Mais um filme concorrente ao Oscar 2021. “O Tigre Branco”, da Netflix, concorre à estatueta de Melhor Roteiro Adaptado e é um daqueles filmes que nos lança à reflexão. Para podermos falar do filme, vamos lançar mão dos spoilers de sempre.
O filme conta a trajetória de Balram (interpretado por Adarsh Gourav), um rapaz indiano de origem muito humilde que pretende ascender na vida como criado de uma família da elite que oprime o seu vilarejo. Ele consegue se tornar o motorista particular de um dos filhos da família, Ashok (interpretado por Rajkummar Rao), um rapaz que não concordava com o tratamento violento que seu pai e seu irmão dava para seus criados. Ashok, inclusive, era muito ocidentalizado e tinha uma namorada, Pinky (interpretada por Priyanka Chopra), que vivia nos Estados Unidos e estava completamente fora de sintonia com as práticas elitistas da família, numa sociedade de castas onde há grande discriminação. É nesse meio que Balram busca sobreviver e buscar espaço numa sociedade onde a maioria pobre vive no “galinheiro”, uma metáfora que diz que as pessoas vão para a imolação sem qualquer reação, de forma muito passiva. Balram fará de tudo para se tornar um criado exemplar, mas a única resposta a isso era mais e mais violência por parte do pai e irmão de Ashok. Até o momento em que Pinky atropela uma criança na rua e a mata. O pai e irmão mais velho de Ashok convencerão Balram a assinar uma declaração de culpa pelo acidente, mesmo ele não tendo estado ao volante. O acidente implodirá o relacionamento entre Ashok e Pinky. Esta vai embora da Índia, com Ashok caindo em desgraça e se tornando violento com Balram. Mesmo fazendo de tudo para seu patrão sair da fossa, Balram começa a perceber que a elite a que serve não merece aquele tipo de tratamento e ele começa buscar seu espaço de formas menos lícitas, ganhando dinheiro por fora de todo o jeito. As malas de dinheiro que a família de Ashok dá para políticos para corrompê-los e a leitura labial em que ele vê Ashok e o irmão conversando para demiti-lo fazem com que nosso protagonista tome uma medida muito radical, que é a de matar o seu chefe e roubar uma dessas muitas malas de dinheiro para ele começar a vida como um empresário empreendedor nesse novo eldorado do mundo que é a Ásia, depois da decadência dos brancos do Ocidente.

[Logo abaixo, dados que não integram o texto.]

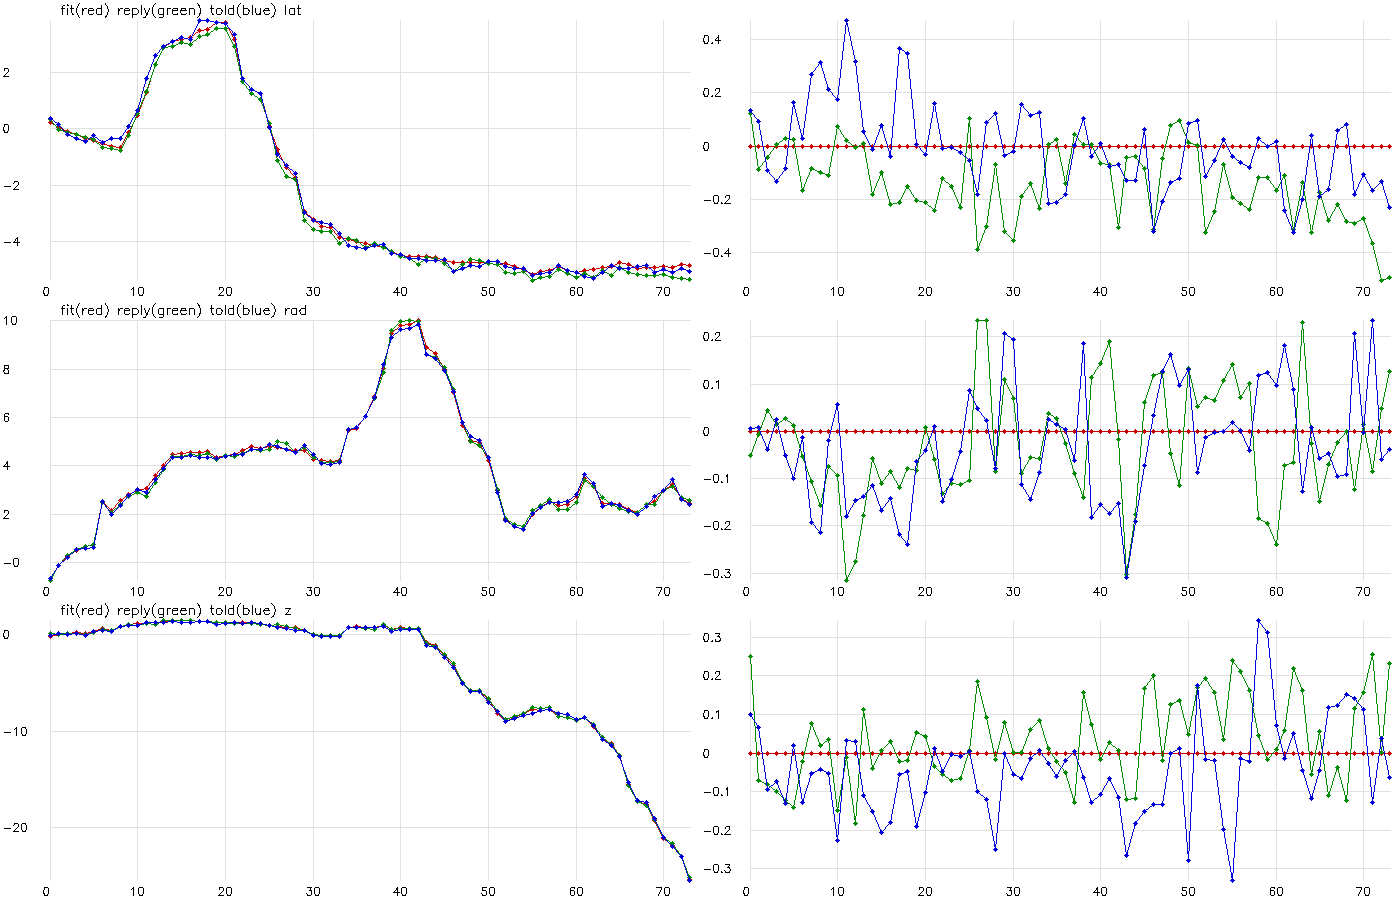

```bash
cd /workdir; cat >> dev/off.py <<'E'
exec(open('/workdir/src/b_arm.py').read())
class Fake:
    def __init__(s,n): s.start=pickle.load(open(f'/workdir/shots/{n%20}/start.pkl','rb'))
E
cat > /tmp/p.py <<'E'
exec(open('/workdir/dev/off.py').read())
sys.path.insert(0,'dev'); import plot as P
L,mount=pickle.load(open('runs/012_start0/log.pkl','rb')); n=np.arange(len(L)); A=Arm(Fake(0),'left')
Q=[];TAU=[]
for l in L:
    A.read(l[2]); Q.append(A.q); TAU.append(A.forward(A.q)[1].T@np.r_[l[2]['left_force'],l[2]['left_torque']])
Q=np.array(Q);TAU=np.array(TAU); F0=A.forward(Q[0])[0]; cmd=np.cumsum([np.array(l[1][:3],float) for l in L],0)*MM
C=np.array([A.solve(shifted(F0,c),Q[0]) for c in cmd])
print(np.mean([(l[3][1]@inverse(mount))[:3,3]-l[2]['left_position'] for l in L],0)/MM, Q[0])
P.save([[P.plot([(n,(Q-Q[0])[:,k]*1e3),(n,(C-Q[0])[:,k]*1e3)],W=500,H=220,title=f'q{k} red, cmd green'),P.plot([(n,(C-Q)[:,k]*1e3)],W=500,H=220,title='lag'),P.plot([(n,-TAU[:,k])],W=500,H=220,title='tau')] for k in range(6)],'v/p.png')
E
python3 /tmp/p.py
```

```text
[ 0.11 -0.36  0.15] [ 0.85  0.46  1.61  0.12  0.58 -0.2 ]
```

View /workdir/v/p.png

O filme é muito perturbador, exibindo de forma bem contundente todo o preconceito que existe no sistema de castas da Índia, onde uma grande ostentação convive com uma miséria absoluta. Balram, nosso protagonista de origem humilde, se vê entre a exploração dos mais ricos e a tirania de sua avó, que mantinha a família confinada em seu bolsão de pobreza. Balram só vai poder sair da influência da avó se ele se comprometer a sustentar a numerosa família. Quando o empregado faz algo considerado errado pelos patrões, a família rica, que sabe de tudo dos empregados, até para saberem onde irem atrás quando dá algo errado, costuma ir ao vilarejo provocar um massacre. Assim, nosso Balram, de uma forma até perversa, literalmente mata dois coelhos com uma cajadada só ao matar seu patrão. O grande detalhe aqui é por que Balram toma uma atitude tão radical. Ele é tratado como lixo tanto pelos seus pares (a família) quanto pelos que estão acima dele (a elite). E assim, o bom caráter que era, querendo fazer de tudo para ser um bom criado, percebe que, naquela sociedade, para almejar uma posição social maior, a figura do bom samaritano não se encaixa, e acaba corrompido pelo sistema para alcançar um status maior, não sem antes explodir em revolta, tal como um tigre branco, raro e único. E tal tática, ao contrário do que pode parecer, acaba dando certo, sendo este o único caminho que Balram tinha para poder alcançar seus objetivos.
Dessa forma, “O Tigre Branco” tem uma história muito cativante, que mantém o público interessado nela constantemente, sendo digna da indicação a roteiro adaptado que levou. Seria interessante se tal filme, ambientado na Índia, com questões caras àquele país, ganhasse a premiação.